PATENTES DE SOFTWARE: UMA GUERRA DESCONHECIDA



Esta é uma guerra de que os grandes meios de comunicação social pouco ou nada falam. Mas nem por isso menos real e perene de consequências.


1. Antes de mais o que são patentes? As patentes são, por definição, neutras quanto à tecnologia utilizada. Uma invenção para ser patenteável tem que, por um lado, ser útil, inovadora. Ou seja, não se pode patentear algo que já existe só porque ainda ninguém o fez. Por outro, ser não óbvia (do ponto de vista de uma pessoa qualificada no domínio em causa). Acresce que alguns sistemas de patentes ainda exigem que a invenção seja algo que utilize as forças da natureza para alcançar o seu resultado. O que exclui, à partida, o patenteamento de ideias, fórmulas e algoritmos.


2. E patentes de software? A resposta não é fácil e tem consumido milhares de páginas. As patentes que estão na origem da controvérsia são aquelas em que a invenção consiste exclusivamente (ou quase) em algoritmos que são executados por um computador. Daí nasceu, a designação, cunhada na discussão nas instituições Europeias, de "computer implemented inventions", ou seja, “invenções implementadas em computador”.


A polémica das patentes de software surgiu pelo facto de, na década de 80 do século passado, os EUA terem relaxado as restrições ao que podia constituir matéria patenteável. O objectivo era tornar patenteável "anything made by man under the sun" (“qualquer coisa feita pelo homem debaixo do sol”…). O que deu origem a um aumento exponencial de pedidos de patentes. Em que o grosso da coluna diz respeito ao software.


3. Quem é quem? O "inventor" e o requerente: do ponto de vista das patentes, o inventor não existe. Quando a patente é concedida, o requerente passa a ser o detentor da mesma, não sendo reconhecidos direitos a qualquer outra entidade. Quando uma patente é vendida, o antigo detentor perde todos os direitos perante o novo detentor.


Os burocratas dos gabinetes de patentes: as patentes são a sua razão de ser. Portanto, para eles, quanto mais, melhor. A proliferação das patentes de software trouxe-os para a ribalta e proporcionou-lhes um crescimento sem precedentes.


Os advogados de patentes: as patentes funcionam como protecção e só podem ser defendidas em processos judiciais.

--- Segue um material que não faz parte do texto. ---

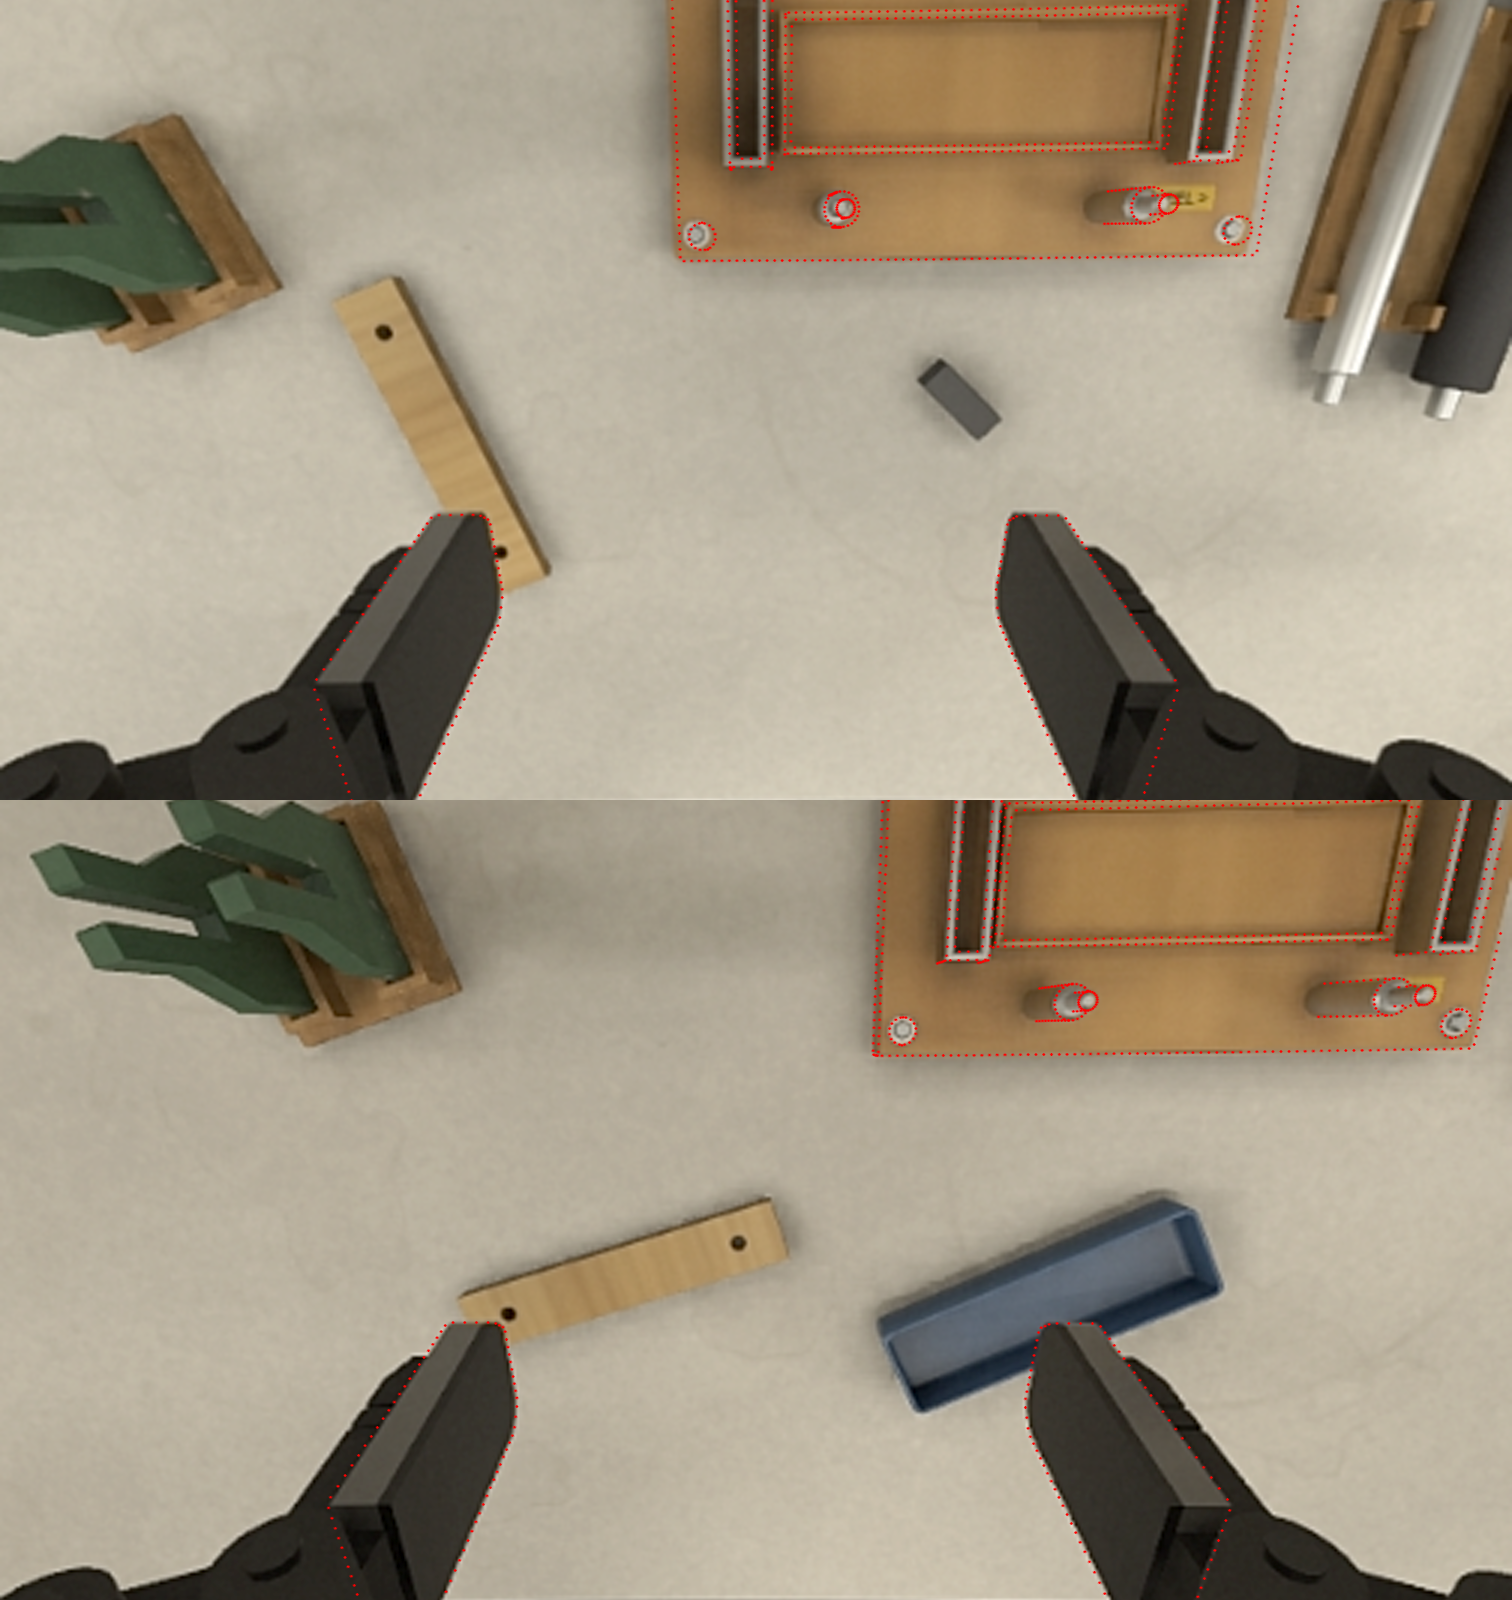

Normalmente as disputas de patentes são entre grandes empresas. O que assegura litigações complexas e compensações vultuosas.


As empresas de patentes (também conhecidos na gíria anglo-saxónica como "patent trolls"): são empresas que se dedicam à compra e exploração de patentes. O seu negócio consiste em vender ou licenciar estas patentes com mais-valias significativas. Nem que para isso tenham que recorrer à força (justiça).


As multinacionais: as grandes empresas globais usam as patentes como garante do seu status quo. Elas permitem-lhes manter um equilíbrio face aos seus concorrentes directos. E garantem-lhes um bom meio de restringir o seu espaço em novos mercados onde a sua propriedade intelectual está protegida.


As PMEs que produzem software: as PMEs do mercado do software também usam patentes como forma de protecção contra os concorrentes e de valorizar os seus activos. No entanto, pela sua capacidade financeira limitada, estão à mercê de processos de litígio em torno de patentes.


As comunidades e empresas que desenvolvem software em modelo open-source: o software open-source afirmou-se rapidamente como uma forma de sustentar pequenas organizações que trabalham numa área dominada por grandes corporações. Mas estas organizações, pela sua dimensão e modelo de financiamento, são muito vulneráveis aos processos de litigação de patentes.


As seguradoras: as seguradoras encontraram nos riscos que as patentes acarretam para qualquer empresa, particularmente as que desenvolvem software, um novo mercado com elevado potencial. Nos EUA a prática de segurar projectos de software (ou envolvendo software) contra riscos de patentes está a começar a afirmar-se.


Outros actores óbvios são os governos, as universidades e as instituições de investigação científica.


4. O que está em causa? Ressalta claro que o objectivo dos EUA é o total patenteamento do software, dos processos de negócio e, em última análise, de qualquer ideia “inovadora”. A ampliação ao domínio da chamada economia do conhecimento das regras de registo de patentes teria consequências desastrosas.


Desde logo pelo princípio do monopólio durante 20 anos para os detentores das patentes. Vinte anos representam duas vagas de tecnologia no mercado das Tecnologias de Informação. Uma eternidade.


Depois as multimilionárias verbas envolvidas nas disputas legais têm profundas consequências a nível dos negócios e da economia. São despesas não produtivas a pesarem inevitavelmente nos bolsos do consumidor.


Os EUA visam a generalização à escala da economia global de algo que é apenas praticado a nível doméstico. O que, a ser alcançado constituiria uma verdadeira mina de ouro para os seus promotores. Sem acrescentar um cêntimo que fosse à economia real.


5. Que alternativa? A alternativa passa pela implementação do sistema de copyright. Este sistema assegura uma correcta protecção ao investimento feito em desenvolvimento de software. A prová-lo o facto de ter durante os últimos 20 anos servido de motor da indústria de software. A principal razão é que no software é possível uma clara e completa separação entre o código fonte editável e o código binário executável.


Só assim o consumidor não se verá na situação de pagar um custo acrescido sem obter em troca nada de mais do que já aufere.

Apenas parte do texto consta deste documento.